Adverse reactions of vaccines in children

Vaccines, like any other medicine, can cause adverse reactions. These reactions will almost always be mild, rarely moderate and, exceptionally, serious. Technological development and the quality of clinical trials allow the development of effective and safe vaccines . However, and again, as with any

Vaccines, like any other medicine, can cause adverse reactions. These reactions will almost always be mild, rarely moderate and, exceptionally, serious.

Technological development and the quality of clinical trials allow the development of effective and safe vaccines. However, and again, as with any other drug, only monitoring after commercialization will allow to know the real rate of adverse reactions (this monitoring is known as pharmacovigilance). Before vaccines reach pharmacies, they have undergone numerous and strict clinical trials and have proven their safety and efficacy in hundreds of thousands of children.

Reactions in children after vaccination

Adverse reactions after vaccination can be classified as follows:

1. Reactions induced by vaccination:

1a) Local reactions.

- Common: occur in 5-15% of children after vaccination. They are characterized by pain, swelling and redness at the puncture site. They are the most frequent, occurring during the first 48 hours after vaccination, and may vary in intensity individually. Cede spontaneously in 1-2 days. It can occur in up to 50% of children after administration of the DTP vaccine (diphtheria, tetanus and whooping cough).
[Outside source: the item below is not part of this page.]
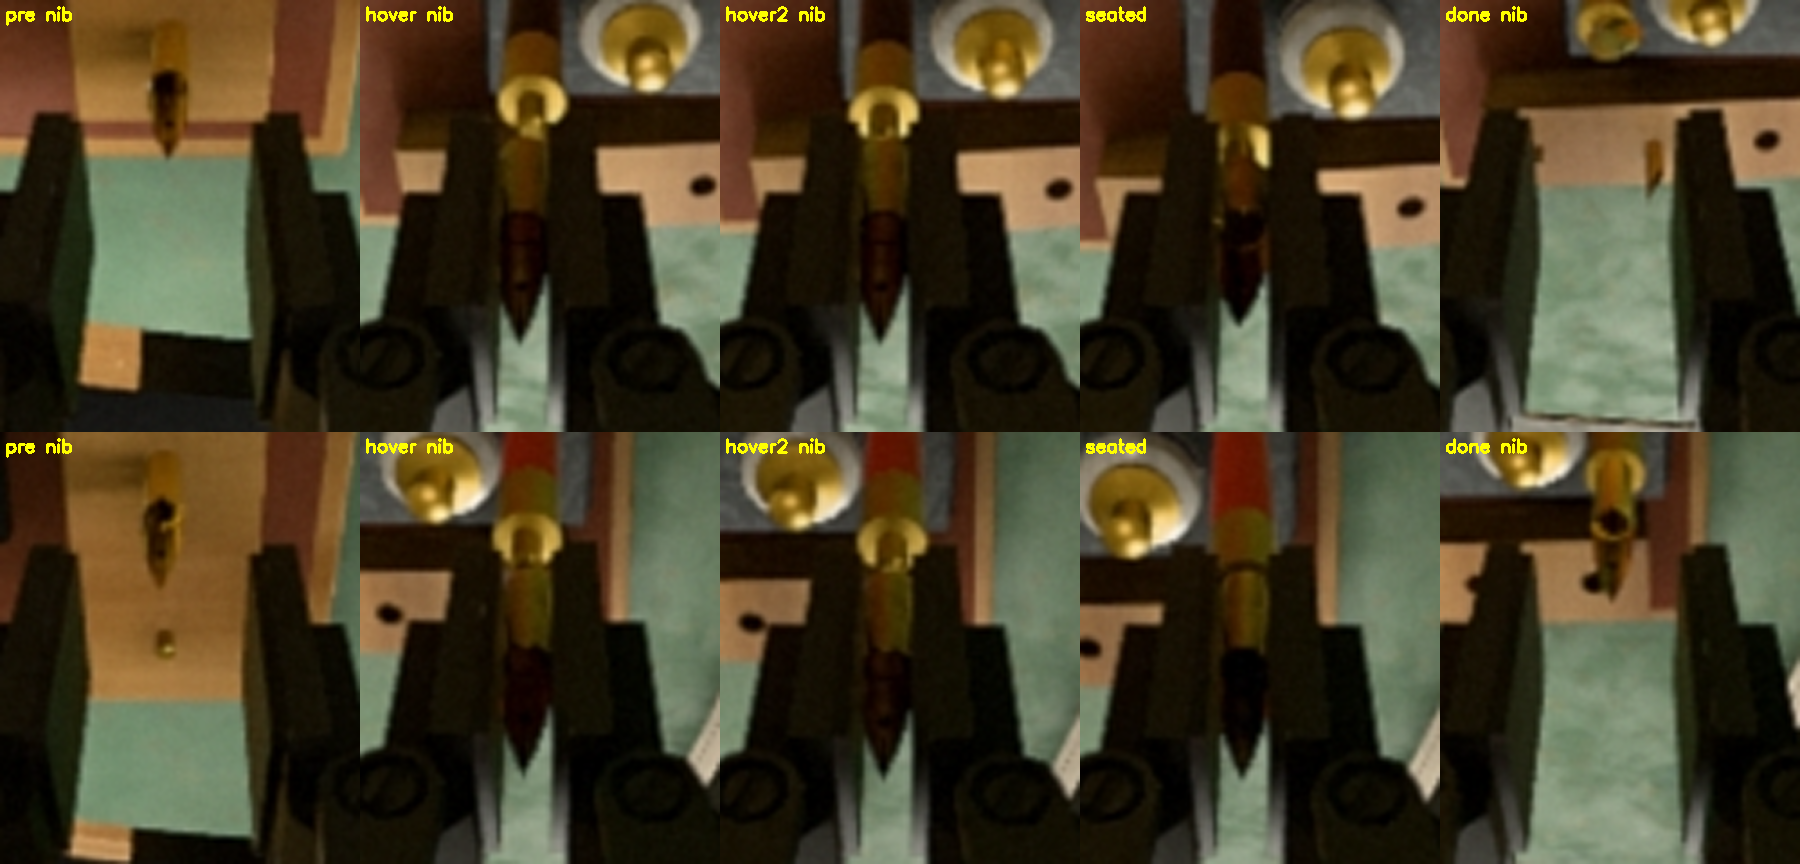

- Rare: 1-10 cases per million doses administered. Those described are: abscess at the puncture site, local inflammatory reaction that lasts more than 3 days or local hypersensitivity reactions. None of these rare local reactions leave permanent sequelae, except for possible keloid (bulging) scars.

1b) Systemic reactions.

- Common: appear in less than 10% of vaccinated children: fever, transient irritability, muscle pain, malaise, headache, vomiting or diarrhea. All of them resolve spontaneously and without sequelae. The appearance of skin spots or urticaria is more frequent after the triple viral (measles, rubella and mumps) or chicken pox, equally mild and spontaneous resolution. Rarely, arthralgias can appear, especially due to the rubella component of the triple virus, which are resolved several weeks after vaccination.

- Rare. Less than one case per million doses administered. These include anaphylaxis, a type of severe allergic reaction that can compromise the child's life, and which can appear after taking any medication or food. It is not possible to foresee this type of immediate reaction after vaccination, but it does have treatment and is effective. Therefore, vaccines are administered in health centers, and it is recommended that children remain in the center for a few minutes after being vaccinated. Other exceptional complications would be episodes of hypotonia-hyporesponsiveness and inconsolable persistent crying, in both cases also of spontaneous resolution and without sequelae. There are some exceptional but serious neurological adverse reactions, which have been temporally related to the administration of the vaccines, although a causal link has not been established. These include: acute flaccid paralysis (related to the poliomyelitis vaccine), Guillain Barré syndrome, facial paralysis, aseptic meningitis, brachial neuritis, encephalopathies and seizures.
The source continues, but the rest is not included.